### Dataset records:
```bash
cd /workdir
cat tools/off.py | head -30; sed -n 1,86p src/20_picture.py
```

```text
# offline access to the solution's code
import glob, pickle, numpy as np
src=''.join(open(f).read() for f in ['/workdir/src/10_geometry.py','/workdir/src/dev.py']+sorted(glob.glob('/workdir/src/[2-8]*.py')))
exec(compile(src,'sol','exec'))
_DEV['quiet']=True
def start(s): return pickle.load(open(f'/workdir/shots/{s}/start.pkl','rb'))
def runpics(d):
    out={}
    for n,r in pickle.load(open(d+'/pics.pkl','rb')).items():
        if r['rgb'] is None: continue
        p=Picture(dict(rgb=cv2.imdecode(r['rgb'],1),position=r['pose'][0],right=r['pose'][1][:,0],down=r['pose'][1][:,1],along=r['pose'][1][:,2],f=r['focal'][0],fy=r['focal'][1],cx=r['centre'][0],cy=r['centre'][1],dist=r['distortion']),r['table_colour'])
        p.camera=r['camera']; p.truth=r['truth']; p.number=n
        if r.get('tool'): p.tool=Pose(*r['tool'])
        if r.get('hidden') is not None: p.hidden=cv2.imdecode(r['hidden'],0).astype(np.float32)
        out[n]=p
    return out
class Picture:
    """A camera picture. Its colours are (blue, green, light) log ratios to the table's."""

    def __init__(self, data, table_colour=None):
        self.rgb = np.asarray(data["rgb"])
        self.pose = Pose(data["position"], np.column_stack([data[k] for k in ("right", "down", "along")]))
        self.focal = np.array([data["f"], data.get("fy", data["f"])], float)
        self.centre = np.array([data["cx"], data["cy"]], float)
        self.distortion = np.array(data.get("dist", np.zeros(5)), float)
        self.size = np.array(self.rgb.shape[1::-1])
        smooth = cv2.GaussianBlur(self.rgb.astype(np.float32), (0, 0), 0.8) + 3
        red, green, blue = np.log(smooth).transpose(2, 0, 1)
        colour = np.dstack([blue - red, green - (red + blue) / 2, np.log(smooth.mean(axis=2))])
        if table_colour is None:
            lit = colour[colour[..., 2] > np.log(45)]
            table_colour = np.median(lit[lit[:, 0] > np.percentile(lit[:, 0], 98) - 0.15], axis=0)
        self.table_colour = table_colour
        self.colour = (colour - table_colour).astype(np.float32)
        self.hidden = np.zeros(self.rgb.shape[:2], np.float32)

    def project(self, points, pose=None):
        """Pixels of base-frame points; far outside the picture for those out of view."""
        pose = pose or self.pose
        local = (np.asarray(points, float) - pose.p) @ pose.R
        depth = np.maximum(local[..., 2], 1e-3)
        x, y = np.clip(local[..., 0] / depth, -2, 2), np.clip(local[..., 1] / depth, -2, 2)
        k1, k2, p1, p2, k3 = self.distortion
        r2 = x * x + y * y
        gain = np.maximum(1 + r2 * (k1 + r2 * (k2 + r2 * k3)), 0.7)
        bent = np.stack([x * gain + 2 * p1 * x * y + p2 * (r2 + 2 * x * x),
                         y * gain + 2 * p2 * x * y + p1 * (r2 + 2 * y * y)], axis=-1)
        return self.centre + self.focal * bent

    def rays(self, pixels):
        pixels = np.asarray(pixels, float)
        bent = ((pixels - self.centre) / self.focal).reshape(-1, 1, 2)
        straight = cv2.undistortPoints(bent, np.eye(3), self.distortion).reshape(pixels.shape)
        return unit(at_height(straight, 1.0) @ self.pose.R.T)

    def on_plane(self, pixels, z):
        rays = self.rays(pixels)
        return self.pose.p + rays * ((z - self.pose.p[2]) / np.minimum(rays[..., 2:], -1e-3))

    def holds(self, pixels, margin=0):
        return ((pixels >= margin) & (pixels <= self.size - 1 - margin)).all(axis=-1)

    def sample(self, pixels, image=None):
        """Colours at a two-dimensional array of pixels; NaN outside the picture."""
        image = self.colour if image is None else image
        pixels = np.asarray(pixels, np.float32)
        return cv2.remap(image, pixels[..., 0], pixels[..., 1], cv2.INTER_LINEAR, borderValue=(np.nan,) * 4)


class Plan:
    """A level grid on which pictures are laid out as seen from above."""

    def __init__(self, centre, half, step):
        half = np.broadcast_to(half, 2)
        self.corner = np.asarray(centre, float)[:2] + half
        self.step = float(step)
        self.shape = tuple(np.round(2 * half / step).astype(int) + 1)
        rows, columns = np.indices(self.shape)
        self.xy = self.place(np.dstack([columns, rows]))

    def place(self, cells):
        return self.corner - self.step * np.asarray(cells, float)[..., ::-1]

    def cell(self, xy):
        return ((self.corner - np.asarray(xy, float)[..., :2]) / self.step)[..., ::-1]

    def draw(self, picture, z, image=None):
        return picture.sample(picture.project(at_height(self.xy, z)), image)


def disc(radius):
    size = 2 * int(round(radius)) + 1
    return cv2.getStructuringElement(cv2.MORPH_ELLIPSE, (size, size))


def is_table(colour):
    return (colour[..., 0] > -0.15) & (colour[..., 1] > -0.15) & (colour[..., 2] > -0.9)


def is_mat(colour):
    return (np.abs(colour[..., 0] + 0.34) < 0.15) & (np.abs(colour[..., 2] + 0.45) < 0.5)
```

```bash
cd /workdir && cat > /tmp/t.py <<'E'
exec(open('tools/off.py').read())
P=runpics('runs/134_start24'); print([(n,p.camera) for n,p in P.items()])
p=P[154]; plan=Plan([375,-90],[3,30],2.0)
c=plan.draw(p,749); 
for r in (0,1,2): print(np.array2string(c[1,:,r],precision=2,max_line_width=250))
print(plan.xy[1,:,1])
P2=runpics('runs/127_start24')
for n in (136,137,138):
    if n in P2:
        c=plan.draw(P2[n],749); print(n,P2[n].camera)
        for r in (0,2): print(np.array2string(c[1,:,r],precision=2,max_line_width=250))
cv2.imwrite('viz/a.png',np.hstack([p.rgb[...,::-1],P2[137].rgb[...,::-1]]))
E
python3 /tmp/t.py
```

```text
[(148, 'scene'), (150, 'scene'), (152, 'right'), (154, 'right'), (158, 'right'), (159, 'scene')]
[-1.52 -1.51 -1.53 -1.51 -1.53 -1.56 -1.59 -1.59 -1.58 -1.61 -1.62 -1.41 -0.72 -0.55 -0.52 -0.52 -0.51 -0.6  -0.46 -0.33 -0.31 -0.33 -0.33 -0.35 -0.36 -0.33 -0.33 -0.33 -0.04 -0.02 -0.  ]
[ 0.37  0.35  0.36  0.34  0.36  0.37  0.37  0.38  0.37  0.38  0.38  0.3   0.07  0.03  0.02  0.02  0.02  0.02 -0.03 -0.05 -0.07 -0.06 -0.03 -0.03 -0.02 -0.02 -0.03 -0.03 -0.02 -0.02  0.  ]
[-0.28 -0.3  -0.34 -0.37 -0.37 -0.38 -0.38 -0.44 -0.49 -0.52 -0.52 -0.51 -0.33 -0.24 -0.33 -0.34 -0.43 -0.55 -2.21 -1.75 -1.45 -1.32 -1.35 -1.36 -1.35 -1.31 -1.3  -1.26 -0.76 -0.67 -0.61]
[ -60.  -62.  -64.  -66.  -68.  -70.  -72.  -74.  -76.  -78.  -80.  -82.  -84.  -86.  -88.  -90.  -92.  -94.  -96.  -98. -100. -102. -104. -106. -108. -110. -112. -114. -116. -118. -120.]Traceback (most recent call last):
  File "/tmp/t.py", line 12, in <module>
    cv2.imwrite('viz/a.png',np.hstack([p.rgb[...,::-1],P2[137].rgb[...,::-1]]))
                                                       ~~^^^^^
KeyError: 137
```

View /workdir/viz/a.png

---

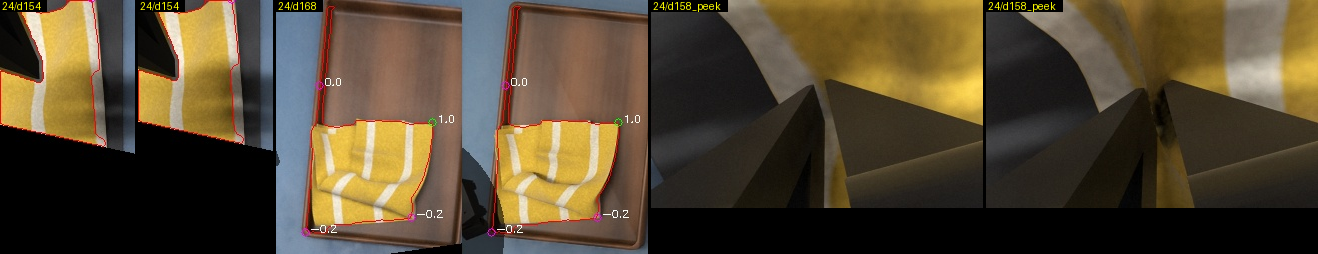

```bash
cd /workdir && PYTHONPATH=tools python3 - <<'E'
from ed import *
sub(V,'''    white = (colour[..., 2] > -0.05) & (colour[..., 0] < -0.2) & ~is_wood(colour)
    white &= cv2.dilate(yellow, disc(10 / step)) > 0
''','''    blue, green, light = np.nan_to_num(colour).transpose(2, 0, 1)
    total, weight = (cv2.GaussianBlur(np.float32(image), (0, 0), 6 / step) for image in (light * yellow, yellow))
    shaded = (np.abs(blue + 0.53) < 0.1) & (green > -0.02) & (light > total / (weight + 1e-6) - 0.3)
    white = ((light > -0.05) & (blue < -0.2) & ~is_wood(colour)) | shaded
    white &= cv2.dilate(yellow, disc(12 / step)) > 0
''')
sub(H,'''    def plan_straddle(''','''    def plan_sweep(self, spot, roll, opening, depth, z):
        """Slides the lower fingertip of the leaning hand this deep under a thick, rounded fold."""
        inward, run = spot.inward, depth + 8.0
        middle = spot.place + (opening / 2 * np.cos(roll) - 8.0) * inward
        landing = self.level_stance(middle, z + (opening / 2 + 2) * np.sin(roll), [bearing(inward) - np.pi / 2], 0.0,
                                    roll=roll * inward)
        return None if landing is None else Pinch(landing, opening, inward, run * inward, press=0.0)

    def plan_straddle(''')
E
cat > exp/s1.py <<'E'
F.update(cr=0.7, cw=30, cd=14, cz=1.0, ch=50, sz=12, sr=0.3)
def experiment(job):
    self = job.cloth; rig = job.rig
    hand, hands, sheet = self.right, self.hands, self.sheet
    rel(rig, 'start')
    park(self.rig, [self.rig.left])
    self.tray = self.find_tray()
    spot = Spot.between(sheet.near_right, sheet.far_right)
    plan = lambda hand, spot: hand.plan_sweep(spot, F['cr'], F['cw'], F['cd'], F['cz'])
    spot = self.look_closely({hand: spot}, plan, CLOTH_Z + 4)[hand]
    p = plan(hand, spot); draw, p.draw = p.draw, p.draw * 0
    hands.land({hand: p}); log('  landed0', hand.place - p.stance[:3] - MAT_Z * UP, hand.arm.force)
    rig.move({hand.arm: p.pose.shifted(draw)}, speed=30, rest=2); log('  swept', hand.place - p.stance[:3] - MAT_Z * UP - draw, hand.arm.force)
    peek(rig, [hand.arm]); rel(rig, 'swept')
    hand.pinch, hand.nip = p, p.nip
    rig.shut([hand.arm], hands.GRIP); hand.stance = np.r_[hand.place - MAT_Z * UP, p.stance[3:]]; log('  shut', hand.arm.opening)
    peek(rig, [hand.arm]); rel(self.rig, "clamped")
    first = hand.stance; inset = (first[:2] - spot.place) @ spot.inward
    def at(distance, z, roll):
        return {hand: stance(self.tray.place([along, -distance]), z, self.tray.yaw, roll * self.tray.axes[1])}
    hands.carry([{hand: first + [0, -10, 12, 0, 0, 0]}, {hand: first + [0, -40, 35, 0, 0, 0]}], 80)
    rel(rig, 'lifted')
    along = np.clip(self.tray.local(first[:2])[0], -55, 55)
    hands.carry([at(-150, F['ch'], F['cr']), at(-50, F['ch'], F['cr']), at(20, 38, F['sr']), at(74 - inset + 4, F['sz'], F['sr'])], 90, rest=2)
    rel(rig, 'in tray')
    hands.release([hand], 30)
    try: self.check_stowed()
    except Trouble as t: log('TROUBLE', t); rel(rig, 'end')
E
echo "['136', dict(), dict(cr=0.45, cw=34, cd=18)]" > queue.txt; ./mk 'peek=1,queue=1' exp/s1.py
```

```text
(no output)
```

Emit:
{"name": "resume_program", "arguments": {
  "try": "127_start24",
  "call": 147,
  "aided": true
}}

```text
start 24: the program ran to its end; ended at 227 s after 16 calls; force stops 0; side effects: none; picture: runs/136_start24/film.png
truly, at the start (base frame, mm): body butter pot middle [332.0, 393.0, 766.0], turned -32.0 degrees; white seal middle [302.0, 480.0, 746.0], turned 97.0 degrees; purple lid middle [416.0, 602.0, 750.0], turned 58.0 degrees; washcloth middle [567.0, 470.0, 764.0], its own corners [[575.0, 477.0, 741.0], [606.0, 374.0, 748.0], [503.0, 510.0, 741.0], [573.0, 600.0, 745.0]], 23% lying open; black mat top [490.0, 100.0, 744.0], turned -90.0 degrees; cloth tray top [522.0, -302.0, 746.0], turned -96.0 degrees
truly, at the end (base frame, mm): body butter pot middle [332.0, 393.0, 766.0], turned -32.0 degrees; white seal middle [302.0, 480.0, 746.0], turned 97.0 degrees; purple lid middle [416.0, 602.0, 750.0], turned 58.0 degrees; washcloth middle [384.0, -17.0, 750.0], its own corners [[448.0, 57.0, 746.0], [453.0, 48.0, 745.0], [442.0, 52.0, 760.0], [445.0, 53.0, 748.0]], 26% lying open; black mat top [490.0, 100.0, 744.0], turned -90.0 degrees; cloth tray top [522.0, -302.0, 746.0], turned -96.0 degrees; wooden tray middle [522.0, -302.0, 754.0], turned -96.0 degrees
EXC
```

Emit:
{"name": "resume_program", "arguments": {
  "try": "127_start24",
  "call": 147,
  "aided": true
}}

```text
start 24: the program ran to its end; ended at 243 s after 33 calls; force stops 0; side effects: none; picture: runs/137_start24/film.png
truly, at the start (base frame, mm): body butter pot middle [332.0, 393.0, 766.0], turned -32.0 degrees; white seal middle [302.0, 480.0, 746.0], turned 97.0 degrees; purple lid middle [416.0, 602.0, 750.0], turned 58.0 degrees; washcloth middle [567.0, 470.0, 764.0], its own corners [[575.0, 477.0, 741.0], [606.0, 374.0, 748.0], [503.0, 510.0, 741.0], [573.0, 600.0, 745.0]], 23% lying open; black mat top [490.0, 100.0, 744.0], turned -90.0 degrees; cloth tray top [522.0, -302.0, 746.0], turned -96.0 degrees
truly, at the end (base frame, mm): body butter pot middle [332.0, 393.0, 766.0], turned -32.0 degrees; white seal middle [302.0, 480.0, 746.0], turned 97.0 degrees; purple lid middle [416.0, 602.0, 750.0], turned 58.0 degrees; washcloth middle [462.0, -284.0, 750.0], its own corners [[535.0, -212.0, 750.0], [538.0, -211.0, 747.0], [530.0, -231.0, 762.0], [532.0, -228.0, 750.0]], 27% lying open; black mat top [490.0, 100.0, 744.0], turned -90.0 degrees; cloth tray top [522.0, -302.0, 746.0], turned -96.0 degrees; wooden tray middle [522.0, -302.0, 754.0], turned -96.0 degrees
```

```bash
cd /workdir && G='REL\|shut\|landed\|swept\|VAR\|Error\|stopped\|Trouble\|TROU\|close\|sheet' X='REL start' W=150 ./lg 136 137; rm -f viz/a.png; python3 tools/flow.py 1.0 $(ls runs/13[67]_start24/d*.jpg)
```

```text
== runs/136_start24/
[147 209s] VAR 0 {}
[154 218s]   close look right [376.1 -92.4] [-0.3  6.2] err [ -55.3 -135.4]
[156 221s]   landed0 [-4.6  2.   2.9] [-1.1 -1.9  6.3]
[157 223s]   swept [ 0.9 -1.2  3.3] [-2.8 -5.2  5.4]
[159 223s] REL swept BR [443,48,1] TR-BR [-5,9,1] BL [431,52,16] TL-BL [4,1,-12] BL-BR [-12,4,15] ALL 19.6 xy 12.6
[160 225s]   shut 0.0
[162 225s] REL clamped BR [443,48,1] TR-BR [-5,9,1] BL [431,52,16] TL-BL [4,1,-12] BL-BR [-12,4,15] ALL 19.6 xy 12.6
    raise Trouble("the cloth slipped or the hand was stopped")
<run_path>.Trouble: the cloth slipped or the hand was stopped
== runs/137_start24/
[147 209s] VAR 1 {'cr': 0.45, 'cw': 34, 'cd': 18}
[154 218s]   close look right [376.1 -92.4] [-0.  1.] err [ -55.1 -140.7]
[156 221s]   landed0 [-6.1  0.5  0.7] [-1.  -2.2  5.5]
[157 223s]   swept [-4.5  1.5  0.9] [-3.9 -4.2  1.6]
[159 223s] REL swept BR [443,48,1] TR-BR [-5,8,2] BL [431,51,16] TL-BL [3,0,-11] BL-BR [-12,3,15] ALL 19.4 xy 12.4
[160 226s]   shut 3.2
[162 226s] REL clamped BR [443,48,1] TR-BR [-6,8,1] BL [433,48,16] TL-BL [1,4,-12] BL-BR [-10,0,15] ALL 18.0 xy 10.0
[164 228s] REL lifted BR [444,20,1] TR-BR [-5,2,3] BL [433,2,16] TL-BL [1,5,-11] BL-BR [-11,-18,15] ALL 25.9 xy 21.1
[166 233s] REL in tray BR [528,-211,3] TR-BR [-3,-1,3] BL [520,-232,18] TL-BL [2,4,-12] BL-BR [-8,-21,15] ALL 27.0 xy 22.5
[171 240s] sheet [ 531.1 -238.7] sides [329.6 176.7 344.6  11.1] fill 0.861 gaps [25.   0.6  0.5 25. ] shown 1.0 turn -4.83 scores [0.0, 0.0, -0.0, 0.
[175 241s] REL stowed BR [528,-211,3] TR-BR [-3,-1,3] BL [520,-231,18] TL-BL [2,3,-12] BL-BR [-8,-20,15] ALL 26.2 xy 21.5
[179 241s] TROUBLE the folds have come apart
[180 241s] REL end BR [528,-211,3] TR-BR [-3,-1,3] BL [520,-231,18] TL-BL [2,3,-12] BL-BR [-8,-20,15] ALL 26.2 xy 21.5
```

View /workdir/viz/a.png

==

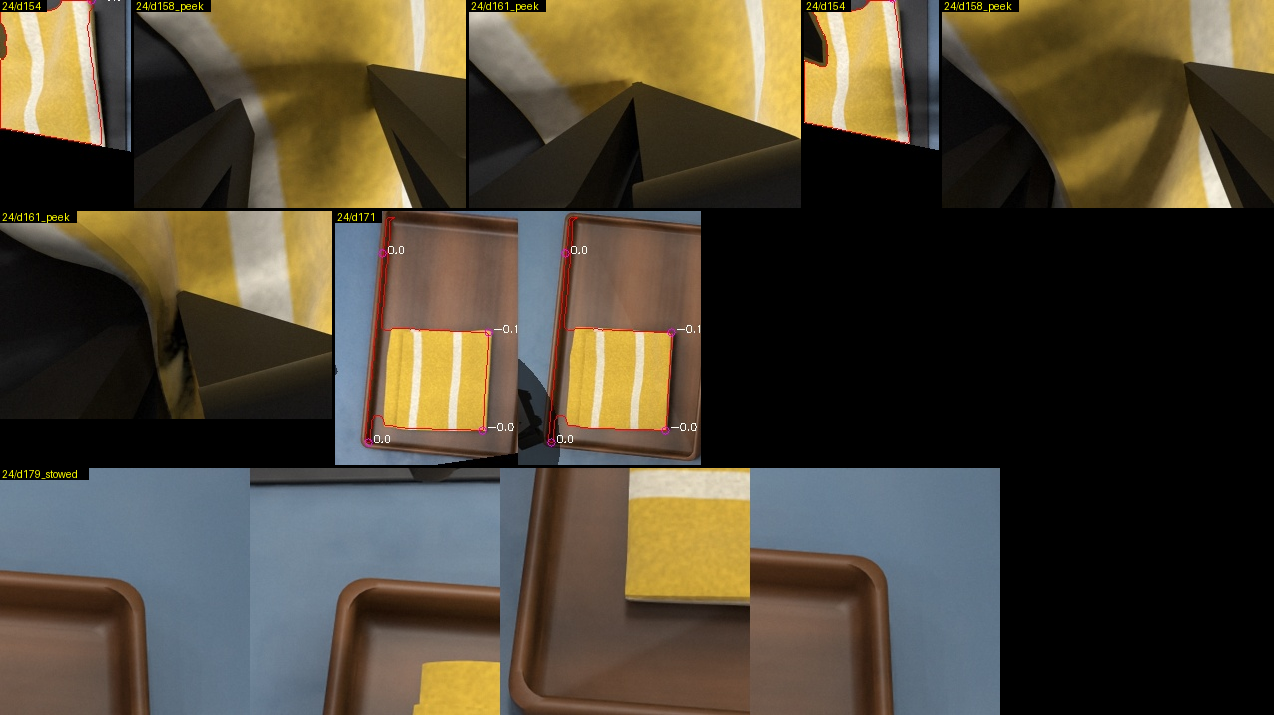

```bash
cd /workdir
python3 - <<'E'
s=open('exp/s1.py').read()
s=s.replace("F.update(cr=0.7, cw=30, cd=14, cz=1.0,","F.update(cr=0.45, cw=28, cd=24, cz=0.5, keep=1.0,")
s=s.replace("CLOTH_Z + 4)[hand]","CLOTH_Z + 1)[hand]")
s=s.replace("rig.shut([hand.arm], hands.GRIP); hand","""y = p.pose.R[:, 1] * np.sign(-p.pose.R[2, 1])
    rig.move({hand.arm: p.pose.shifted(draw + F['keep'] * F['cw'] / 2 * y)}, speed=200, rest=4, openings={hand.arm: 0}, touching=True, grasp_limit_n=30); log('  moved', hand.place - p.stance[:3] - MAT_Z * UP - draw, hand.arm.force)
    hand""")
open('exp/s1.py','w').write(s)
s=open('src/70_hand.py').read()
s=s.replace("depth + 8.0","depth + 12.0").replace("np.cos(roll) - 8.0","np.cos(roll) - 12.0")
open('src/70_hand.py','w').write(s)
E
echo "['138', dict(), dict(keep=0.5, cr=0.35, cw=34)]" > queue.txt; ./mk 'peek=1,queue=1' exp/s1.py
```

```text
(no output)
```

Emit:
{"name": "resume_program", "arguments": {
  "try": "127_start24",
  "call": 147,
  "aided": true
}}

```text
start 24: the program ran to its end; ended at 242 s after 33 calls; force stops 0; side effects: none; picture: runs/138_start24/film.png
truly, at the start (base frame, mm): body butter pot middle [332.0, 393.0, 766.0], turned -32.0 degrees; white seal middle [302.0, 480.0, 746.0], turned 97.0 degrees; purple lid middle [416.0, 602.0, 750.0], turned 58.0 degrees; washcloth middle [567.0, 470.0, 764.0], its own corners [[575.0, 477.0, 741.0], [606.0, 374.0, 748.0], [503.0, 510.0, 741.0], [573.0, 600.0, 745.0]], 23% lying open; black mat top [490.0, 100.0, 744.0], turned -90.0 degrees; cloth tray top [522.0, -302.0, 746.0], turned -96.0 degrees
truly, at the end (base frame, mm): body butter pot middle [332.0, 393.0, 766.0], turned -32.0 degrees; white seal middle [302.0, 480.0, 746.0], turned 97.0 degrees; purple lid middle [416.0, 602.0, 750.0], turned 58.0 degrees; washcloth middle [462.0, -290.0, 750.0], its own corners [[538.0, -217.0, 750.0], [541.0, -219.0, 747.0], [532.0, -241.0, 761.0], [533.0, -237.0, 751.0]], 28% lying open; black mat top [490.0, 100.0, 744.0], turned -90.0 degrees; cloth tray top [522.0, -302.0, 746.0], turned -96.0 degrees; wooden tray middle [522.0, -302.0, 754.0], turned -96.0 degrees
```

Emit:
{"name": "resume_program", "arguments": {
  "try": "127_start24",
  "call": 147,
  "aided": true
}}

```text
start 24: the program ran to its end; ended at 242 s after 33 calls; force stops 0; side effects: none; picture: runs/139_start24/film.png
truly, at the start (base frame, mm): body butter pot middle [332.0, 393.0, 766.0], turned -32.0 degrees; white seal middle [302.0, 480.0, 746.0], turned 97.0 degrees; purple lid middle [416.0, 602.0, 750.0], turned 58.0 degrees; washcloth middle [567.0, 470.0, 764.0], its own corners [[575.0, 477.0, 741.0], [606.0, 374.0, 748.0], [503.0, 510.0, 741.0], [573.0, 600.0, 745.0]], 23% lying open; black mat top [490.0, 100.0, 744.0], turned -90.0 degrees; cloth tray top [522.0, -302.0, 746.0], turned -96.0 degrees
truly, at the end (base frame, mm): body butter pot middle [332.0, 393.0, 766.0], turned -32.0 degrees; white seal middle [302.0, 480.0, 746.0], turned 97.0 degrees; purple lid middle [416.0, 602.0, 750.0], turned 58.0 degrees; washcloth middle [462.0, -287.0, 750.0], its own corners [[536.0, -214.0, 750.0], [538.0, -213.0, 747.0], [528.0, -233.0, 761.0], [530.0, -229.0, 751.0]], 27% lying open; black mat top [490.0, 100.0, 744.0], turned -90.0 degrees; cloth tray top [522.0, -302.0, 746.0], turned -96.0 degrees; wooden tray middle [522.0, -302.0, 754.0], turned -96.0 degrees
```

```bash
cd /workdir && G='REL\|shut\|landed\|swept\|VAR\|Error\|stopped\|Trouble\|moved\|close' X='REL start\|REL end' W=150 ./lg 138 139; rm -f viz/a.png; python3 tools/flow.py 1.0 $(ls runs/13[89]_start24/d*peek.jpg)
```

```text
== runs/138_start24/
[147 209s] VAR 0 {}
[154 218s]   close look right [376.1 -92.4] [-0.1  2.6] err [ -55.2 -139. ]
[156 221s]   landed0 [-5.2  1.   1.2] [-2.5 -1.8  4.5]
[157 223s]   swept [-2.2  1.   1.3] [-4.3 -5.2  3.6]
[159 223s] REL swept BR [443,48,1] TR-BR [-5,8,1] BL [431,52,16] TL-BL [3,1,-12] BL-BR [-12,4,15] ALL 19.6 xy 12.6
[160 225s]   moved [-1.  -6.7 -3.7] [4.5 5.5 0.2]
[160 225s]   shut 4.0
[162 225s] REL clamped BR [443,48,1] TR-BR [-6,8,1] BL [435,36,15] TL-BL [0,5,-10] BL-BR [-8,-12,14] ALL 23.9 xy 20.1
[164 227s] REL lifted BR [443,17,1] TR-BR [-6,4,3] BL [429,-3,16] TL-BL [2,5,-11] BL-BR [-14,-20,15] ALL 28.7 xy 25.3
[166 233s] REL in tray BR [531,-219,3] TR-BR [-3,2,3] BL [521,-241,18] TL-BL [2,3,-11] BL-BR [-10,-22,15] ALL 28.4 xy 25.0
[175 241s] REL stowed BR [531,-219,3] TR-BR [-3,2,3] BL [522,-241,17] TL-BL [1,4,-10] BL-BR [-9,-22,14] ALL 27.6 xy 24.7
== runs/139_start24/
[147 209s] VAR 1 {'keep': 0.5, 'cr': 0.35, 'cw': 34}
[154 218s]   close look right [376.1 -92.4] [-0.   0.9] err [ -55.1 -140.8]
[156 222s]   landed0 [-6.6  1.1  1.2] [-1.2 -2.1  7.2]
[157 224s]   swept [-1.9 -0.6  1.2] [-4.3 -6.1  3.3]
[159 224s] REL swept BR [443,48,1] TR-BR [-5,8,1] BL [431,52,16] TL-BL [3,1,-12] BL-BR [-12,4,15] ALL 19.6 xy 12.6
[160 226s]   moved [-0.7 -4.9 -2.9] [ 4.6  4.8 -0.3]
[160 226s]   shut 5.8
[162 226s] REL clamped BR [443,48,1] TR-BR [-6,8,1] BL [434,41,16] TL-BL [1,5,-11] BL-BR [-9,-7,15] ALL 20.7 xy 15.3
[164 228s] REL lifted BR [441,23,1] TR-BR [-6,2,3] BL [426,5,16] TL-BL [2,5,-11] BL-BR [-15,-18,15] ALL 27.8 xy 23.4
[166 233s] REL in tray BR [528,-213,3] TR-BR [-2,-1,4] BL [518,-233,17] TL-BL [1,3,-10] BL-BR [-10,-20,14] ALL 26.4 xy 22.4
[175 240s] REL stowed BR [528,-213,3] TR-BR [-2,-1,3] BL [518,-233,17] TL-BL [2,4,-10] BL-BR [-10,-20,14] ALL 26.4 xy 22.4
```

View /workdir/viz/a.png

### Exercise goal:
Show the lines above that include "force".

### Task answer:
    hands.land({hand: p}); log('  landed0', hand.place - p.stance[:3] - MAT_Z * UP, hand.arm.force)
    rig.move({hand.arm: p.pose.shifted(draw)}, speed=30, rest=2); log('  swept', hand.place - p.stance[:3] - MAT_Z * UP - draw, hand.arm.force)
start 24: the program ran to its end; ended at 227 s after 16 calls; force stops 0; side effects: none; picture: runs/136_start24/film.png
start 24: the program ran to its end; ended at 243 s after 33 calls; force stops 0; side effects: none; picture: runs/137_start24/film.png
    rig.move({hand.arm: p.pose.shifted(draw + F['keep'] * F['cw'] / 2 * y)}, speed=200, rest=4, openings={hand.arm: 0}, touching=True, grasp_limit_n=30); log('  moved', hand.place - p.stance[:3] - MAT_Z * UP - draw, hand.arm.force)
start 24: the program ran to its end; ended at 242 s after 33 calls; force stops 0; side effects: none; picture: runs/138_start24/film.png
start 24: the program ran to its end; ended at 242 s after 33 calls; force stops 0; side effects: none; picture: runs/139_start24/film.png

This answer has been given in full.